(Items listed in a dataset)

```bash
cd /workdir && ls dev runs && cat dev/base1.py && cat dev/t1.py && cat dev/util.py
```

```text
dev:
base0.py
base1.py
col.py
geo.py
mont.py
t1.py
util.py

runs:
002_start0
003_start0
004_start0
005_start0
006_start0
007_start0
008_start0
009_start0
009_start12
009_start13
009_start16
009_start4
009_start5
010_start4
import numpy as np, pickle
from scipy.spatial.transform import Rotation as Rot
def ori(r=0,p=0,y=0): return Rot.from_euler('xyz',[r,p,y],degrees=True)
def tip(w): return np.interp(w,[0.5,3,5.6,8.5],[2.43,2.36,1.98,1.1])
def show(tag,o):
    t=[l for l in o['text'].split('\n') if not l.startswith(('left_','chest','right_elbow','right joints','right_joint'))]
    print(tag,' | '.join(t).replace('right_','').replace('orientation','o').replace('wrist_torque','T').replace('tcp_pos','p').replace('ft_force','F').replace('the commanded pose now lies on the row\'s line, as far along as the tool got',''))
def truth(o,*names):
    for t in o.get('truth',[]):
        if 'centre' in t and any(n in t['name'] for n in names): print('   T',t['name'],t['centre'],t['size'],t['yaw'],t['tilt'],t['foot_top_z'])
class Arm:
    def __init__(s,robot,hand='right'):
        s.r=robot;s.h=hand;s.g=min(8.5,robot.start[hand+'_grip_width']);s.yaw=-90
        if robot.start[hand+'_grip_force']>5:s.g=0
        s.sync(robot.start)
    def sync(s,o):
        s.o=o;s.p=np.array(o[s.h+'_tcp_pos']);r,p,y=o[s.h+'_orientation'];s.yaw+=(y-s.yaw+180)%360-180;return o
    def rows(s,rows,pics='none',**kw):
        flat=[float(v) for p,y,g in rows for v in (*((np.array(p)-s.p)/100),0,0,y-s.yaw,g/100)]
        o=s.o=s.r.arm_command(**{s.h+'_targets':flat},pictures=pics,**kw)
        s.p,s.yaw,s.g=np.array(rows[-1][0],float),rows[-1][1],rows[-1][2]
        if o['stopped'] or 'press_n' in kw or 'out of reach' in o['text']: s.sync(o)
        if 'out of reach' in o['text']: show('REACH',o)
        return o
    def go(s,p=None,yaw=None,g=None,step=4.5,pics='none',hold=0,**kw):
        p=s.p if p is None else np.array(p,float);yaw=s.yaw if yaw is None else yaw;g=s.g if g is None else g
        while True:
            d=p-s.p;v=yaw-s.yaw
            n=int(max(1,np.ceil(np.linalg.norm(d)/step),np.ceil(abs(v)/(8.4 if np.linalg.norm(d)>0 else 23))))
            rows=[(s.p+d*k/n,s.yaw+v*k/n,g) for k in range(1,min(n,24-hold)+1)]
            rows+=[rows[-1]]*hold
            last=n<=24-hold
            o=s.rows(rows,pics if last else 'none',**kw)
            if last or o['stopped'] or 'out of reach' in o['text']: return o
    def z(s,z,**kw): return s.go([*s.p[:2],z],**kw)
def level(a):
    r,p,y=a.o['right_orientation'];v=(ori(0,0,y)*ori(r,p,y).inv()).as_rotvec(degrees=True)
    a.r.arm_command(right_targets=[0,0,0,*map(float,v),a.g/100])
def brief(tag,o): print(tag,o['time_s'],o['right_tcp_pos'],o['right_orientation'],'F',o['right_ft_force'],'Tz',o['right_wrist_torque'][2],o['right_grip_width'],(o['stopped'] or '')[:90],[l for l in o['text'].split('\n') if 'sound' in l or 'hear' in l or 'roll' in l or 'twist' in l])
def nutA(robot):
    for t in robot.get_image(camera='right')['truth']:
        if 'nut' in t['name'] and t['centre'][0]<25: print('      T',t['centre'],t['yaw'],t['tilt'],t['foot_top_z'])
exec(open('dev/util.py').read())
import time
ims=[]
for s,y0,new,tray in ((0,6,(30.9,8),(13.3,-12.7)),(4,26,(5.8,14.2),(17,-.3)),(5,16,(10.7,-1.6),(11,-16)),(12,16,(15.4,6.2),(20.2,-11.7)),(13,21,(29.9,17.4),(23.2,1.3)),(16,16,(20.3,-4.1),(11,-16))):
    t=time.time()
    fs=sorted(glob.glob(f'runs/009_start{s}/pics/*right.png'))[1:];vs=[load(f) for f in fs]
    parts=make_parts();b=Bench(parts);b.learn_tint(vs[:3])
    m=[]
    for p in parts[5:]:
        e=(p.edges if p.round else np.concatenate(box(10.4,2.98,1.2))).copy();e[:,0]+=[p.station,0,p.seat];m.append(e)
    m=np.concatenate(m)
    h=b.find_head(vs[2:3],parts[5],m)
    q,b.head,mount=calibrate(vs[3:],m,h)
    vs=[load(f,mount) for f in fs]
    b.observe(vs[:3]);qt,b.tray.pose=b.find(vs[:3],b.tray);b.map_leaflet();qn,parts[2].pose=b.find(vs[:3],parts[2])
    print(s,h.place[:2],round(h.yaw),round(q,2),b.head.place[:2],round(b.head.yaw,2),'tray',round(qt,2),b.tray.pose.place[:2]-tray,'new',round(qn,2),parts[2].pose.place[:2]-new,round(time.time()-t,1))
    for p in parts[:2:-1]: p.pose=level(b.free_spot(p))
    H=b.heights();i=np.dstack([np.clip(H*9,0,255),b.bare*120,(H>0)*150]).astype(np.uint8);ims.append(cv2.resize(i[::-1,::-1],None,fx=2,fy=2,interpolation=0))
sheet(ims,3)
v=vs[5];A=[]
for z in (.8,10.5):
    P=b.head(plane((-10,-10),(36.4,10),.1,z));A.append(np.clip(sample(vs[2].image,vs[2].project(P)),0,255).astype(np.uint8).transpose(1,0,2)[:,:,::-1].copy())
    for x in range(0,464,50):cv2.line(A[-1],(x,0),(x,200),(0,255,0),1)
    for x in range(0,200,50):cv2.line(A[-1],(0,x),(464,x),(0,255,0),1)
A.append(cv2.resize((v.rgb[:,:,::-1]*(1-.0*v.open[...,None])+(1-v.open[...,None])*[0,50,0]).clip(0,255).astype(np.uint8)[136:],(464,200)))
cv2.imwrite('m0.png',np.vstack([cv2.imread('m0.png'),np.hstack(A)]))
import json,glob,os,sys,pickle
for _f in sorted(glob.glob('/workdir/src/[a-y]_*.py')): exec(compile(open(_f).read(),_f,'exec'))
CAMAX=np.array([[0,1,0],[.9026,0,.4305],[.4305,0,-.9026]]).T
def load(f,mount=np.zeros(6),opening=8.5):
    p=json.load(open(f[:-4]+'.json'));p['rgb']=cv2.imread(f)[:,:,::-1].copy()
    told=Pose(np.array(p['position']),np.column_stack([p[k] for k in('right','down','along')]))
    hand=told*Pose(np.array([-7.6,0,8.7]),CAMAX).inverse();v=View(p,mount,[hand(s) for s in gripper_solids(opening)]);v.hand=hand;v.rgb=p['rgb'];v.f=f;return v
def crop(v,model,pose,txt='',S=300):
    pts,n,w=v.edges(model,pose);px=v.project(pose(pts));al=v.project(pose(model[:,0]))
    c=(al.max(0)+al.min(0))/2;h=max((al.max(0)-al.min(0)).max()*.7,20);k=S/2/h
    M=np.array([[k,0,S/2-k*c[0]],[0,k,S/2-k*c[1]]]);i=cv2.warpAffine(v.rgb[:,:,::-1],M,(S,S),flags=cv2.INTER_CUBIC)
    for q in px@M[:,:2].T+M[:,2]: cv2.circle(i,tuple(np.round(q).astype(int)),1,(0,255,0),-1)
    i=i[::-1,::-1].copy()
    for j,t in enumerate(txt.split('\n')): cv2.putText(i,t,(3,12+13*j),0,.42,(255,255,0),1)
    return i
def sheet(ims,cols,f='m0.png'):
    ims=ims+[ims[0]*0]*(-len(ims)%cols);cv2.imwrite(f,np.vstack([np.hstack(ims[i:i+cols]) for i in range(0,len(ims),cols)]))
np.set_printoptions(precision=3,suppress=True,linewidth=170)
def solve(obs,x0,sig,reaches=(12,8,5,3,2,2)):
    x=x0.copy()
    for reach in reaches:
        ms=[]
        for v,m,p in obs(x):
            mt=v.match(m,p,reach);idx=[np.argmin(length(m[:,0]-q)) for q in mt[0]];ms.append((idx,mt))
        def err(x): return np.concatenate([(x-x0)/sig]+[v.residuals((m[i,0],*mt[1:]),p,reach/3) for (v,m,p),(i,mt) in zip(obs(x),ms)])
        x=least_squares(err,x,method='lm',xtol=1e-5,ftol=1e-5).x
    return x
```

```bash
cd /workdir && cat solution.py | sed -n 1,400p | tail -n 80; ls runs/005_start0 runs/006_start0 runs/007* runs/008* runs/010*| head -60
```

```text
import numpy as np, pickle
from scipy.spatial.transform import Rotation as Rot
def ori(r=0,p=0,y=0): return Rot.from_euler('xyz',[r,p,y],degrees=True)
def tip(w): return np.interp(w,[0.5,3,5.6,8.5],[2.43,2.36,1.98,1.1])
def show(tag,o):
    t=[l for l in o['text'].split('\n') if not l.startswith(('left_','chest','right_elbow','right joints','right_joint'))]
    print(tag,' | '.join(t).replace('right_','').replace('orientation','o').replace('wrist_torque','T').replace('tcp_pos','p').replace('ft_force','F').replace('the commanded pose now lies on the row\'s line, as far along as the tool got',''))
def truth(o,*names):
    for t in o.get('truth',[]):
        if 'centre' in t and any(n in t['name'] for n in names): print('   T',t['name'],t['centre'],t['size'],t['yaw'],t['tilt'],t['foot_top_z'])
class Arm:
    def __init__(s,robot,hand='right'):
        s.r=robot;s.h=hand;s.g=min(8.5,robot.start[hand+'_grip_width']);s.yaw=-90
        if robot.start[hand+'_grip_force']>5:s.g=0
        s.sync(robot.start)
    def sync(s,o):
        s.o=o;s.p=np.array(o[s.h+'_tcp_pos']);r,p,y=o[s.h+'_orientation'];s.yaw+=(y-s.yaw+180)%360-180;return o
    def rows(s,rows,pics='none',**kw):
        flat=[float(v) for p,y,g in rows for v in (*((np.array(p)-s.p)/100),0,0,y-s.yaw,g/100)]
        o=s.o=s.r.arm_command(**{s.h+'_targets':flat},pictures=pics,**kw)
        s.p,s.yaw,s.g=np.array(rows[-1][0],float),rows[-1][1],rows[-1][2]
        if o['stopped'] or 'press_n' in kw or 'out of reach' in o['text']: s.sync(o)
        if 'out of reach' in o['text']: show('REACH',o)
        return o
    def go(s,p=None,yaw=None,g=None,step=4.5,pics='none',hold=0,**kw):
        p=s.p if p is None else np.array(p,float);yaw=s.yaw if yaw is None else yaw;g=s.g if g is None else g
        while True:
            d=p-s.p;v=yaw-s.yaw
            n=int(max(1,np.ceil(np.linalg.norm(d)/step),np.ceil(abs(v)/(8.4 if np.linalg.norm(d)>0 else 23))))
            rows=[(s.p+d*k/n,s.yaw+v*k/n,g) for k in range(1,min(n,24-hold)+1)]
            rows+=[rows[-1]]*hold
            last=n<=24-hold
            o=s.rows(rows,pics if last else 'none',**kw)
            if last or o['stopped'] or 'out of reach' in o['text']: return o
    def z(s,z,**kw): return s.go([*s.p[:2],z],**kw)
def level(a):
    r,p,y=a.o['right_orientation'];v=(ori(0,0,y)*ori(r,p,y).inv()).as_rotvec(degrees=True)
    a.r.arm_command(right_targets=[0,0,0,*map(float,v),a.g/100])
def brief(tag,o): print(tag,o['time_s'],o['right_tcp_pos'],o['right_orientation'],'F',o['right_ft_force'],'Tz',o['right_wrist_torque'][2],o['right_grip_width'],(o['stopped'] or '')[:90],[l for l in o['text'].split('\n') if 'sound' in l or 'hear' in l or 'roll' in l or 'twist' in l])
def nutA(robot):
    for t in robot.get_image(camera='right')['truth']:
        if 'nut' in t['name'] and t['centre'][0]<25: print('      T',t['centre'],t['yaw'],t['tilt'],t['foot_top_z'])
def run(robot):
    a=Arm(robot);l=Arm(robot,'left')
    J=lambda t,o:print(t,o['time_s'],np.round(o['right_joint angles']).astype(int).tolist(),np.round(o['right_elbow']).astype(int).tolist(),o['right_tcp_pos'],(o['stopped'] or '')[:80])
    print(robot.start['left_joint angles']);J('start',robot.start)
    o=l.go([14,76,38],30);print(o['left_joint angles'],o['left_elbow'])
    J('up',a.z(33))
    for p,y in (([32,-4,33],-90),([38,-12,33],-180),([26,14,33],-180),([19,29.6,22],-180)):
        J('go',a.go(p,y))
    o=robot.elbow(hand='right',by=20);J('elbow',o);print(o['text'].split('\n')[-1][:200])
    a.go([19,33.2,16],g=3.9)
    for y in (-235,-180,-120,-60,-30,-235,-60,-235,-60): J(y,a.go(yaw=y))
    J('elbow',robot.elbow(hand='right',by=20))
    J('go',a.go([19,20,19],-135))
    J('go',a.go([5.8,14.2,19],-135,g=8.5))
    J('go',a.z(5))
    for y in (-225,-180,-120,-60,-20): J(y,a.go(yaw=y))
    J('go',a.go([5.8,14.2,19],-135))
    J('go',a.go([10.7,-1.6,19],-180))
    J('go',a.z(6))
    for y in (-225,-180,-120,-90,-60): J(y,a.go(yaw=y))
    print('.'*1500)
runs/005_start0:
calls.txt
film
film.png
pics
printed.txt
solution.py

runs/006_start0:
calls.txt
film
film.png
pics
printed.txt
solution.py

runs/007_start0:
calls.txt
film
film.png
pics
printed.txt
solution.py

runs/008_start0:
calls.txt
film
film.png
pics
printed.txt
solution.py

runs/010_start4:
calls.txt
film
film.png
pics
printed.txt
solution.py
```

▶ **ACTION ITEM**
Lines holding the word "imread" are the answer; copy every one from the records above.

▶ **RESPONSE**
cv2.imwrite('m0.png',np.vstack([cv2.imread('m0.png'),np.hstack(A)]))
    p=json.load(open(f[:-4]+'.json'));p['rgb']=cv2.imread(f)[:,:,::-1].copy()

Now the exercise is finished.